The book is predicated on a neat idea: let's write our own version of git and base our implementation on observing git, logging system calls and (where we must) reading the source code. We call it Jit and it's written in Ruby.

gem install jit

2. Getting to know git

What's the bare minimum needed to commit something?

https://git-scm.com/docs/git-reflog

.git/HEAD contains a reference to the current commit.

# cat .git/HEAD
ref: refs/heads/main

Git shortenings:

  • reflog - reference log
  • symref - symbolic reference

πŸ’‘ Ah, .git/info/exclude is presented as a possible alternative to .gitignore.

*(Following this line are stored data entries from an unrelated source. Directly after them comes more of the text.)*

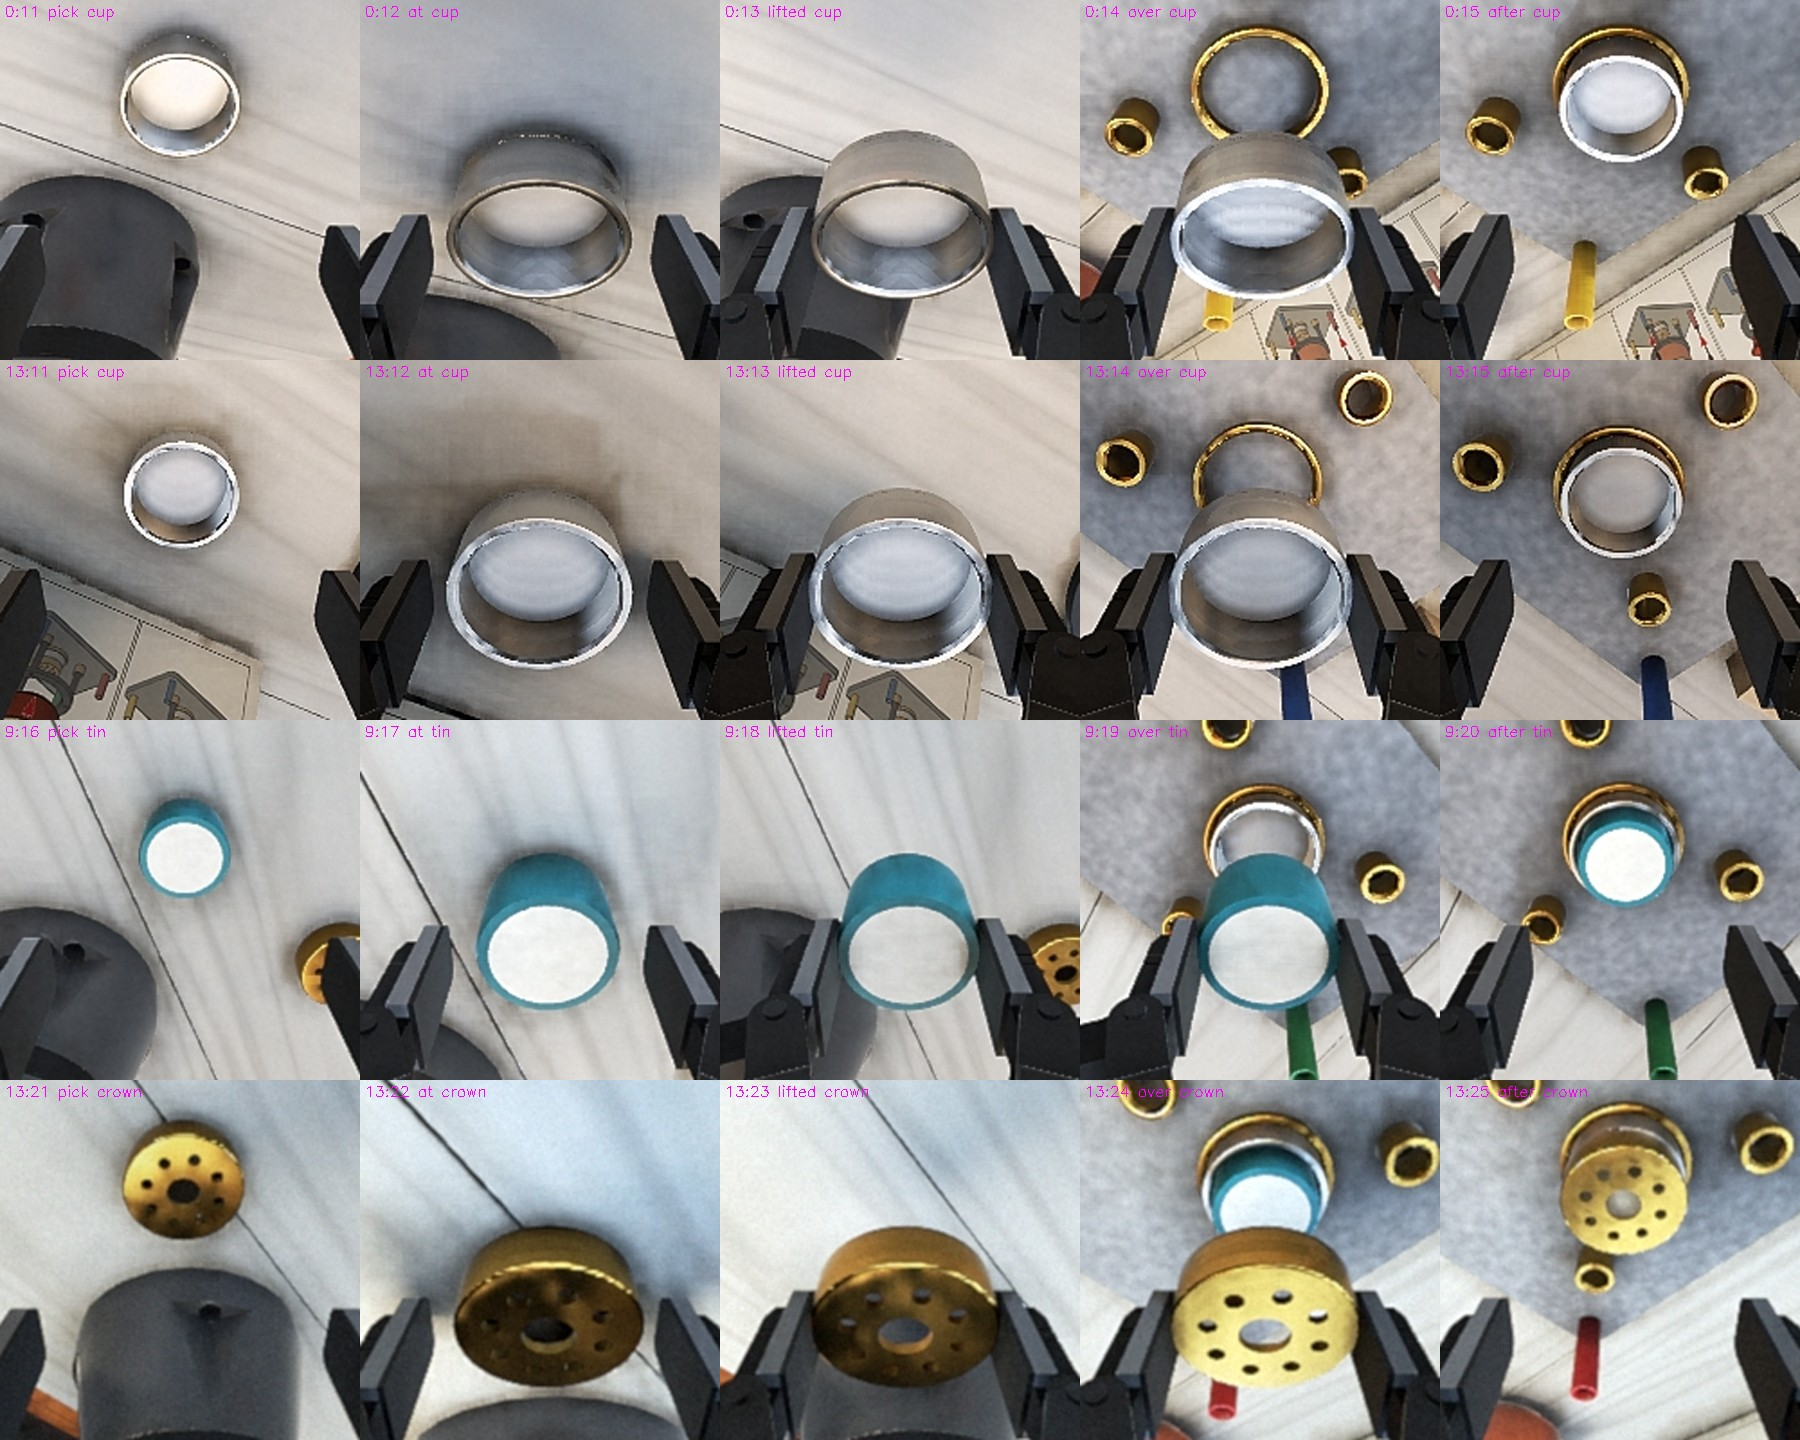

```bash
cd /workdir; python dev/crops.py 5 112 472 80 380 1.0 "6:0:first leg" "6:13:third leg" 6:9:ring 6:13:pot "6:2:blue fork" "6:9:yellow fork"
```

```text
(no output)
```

While .gitignore is part of the source tree, the contents of .git/info/exclude are local to that copy of the repository.

On to more good stuff .git/objects:

When an object is first added to the database, it's stored in its own file as a loose object. On certain events, files are assembled into a pack. The index files describe where to find a particular item in a pack. This can be triggered with git gc.

TL;DR

Do:

git init
tree .

Inspect the contents.

A simple commit

A root commit is a commit with no parents. A ref can point to a commit (like HEAD) or a branch...for example. That's not an exhaustive list. The reflog command uses .git/logs. Ah, the conten of .git/refs/heads/main will tell us which commit is at the tip of the main branch.